“Biz kadınlar, kendi kimliklerimizi özgürce tanımlamak ve toplumda özerk bireyler haline gelmek istiyorsak “Lanetli Havva” ya da “Fitne Yaratan Kadın”imgelerinden kurtulmak zorundayız. Bunu yapabilmek içinde özellikle tek tanrılı dinlerin ve onların kültürün her alanına sinmiş verili toplumsal cinsiyet kalıplarıyla hesaplaşmak zorundayız. Bu nedenle, dinin doğasını ve işlevini anlamak, belki de en başta bizim için biz kadınlar açısından önemlidir.( Kadınlar kadınlara karşı serttir. Kadınlar kadınları sevmez. Kadınlar… Ama bu sözcükten bıkmadınız mı ? Sizi temin ederim ki ben bıktım)
Bugün dünya kadınlar günü.
Tarih boyunca, ilahi ve insani- hepsi de erkek- birçok düşünür, değişik sebeplerle kadın konusuna kafa yordular.
Kimisi anatomisiyle ilgilendi.
Aristoteles: kadın eksik bir erkektir.
Ainolu Aziz Thomas: kadın doğanın bir hatasıdır, düşük nitelikli bir spermden doğar.
Martin Luther: erkeklerin geniş omuzları ve dar kalçaları vardır. Zekayla donatılmışlardır. Kadınlarınsa, çocuk doğurup evde otursunlar diye, dar omuzları ve geniş kalçaları vardır.
Kimisi doğasıyla.
Francisco de: tavuklar yumurta yumurtlar, kadınlar boynuz takar.
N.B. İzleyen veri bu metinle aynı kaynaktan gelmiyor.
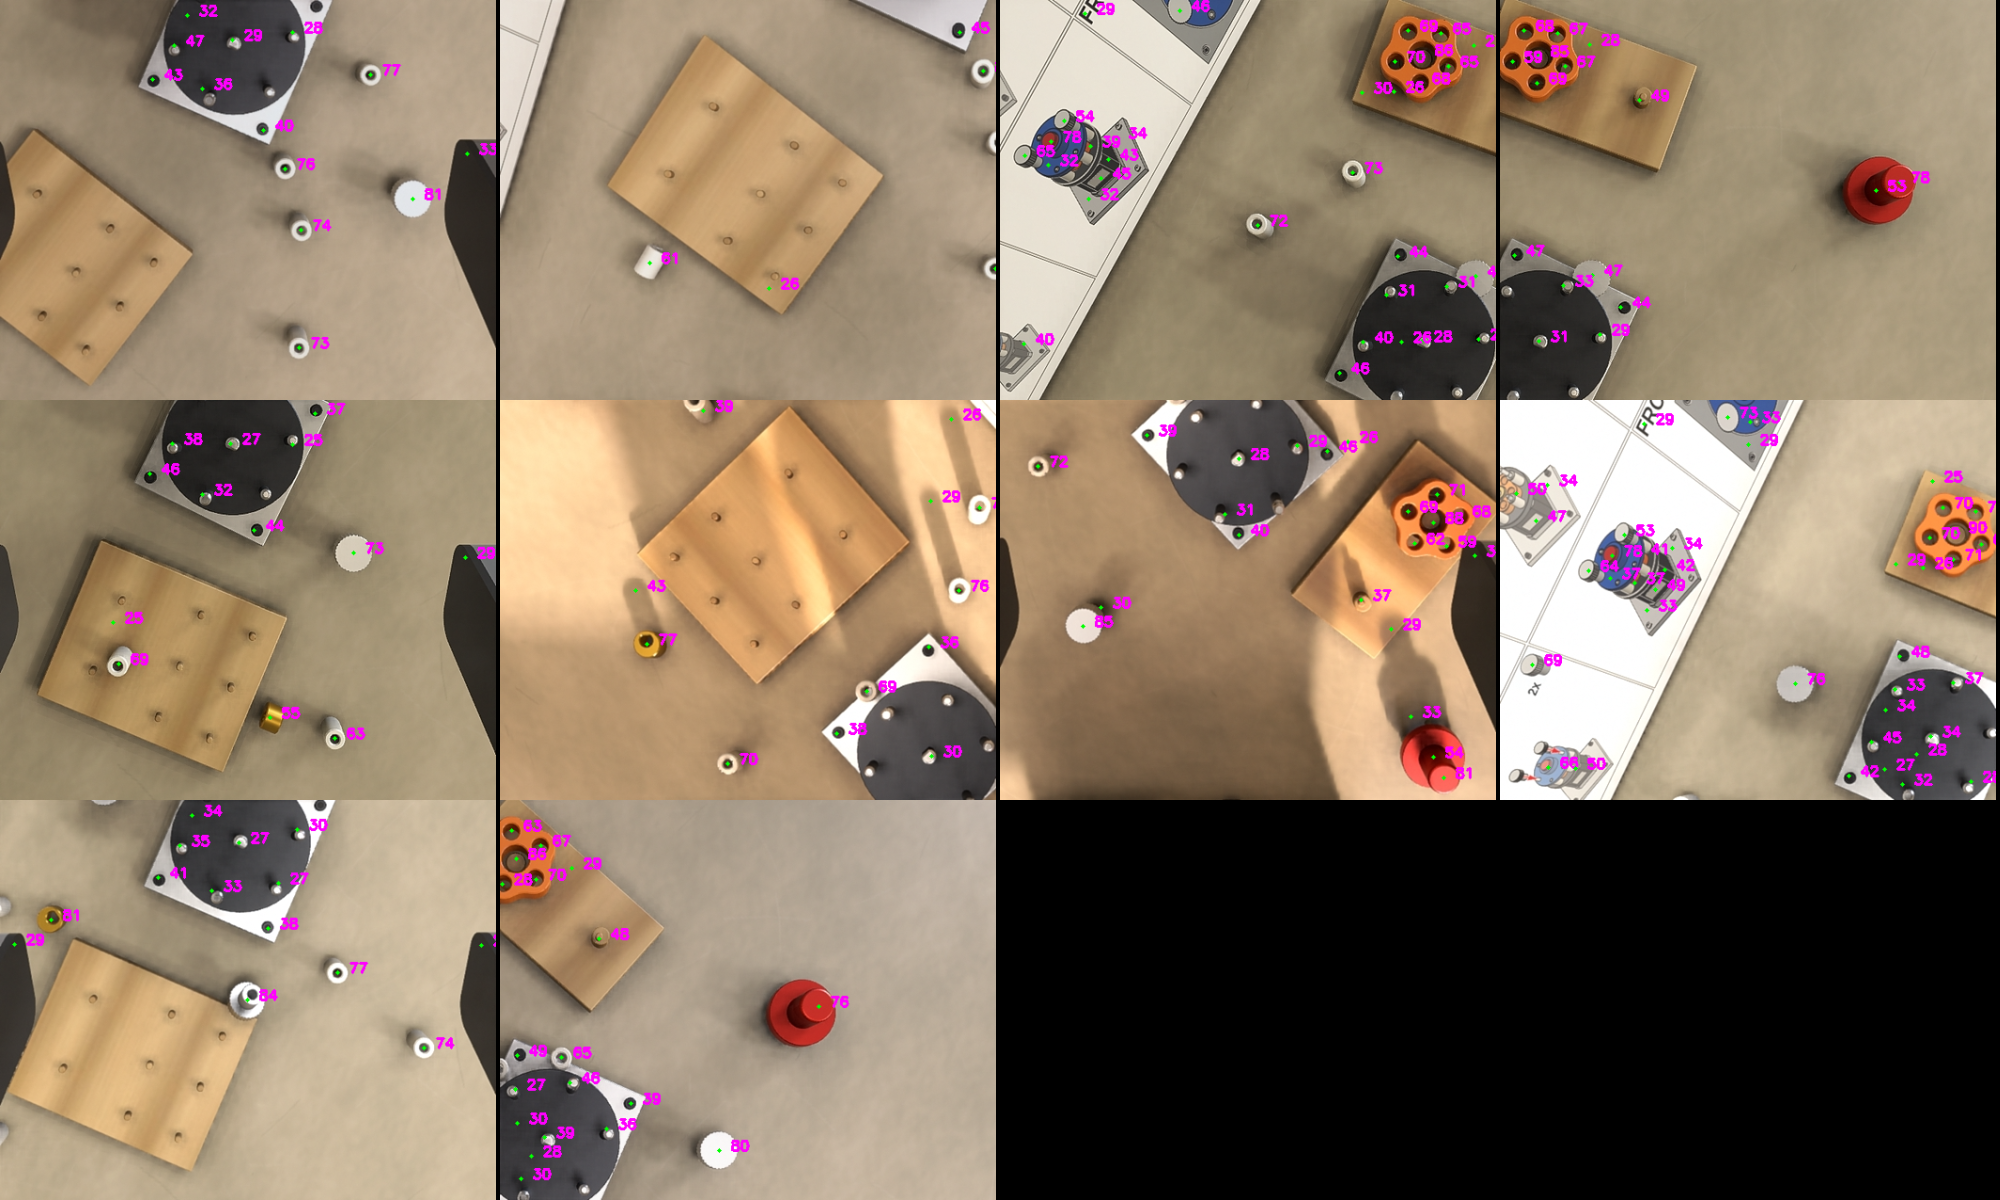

Şamlı Aziz John: kadın dik kafalı bir eşektir.
Kuran’ a göre, Allah Muhammed ‘e şöyle dedi: iyi kadınlar yumuşak başlı olanlardır.
Ve günler yürümeye başladı.
“ Kadınlık korunmaya muhtaç bir varoluş olmaktan çıkınca her şey olabilir.” ( Virginia Woolf).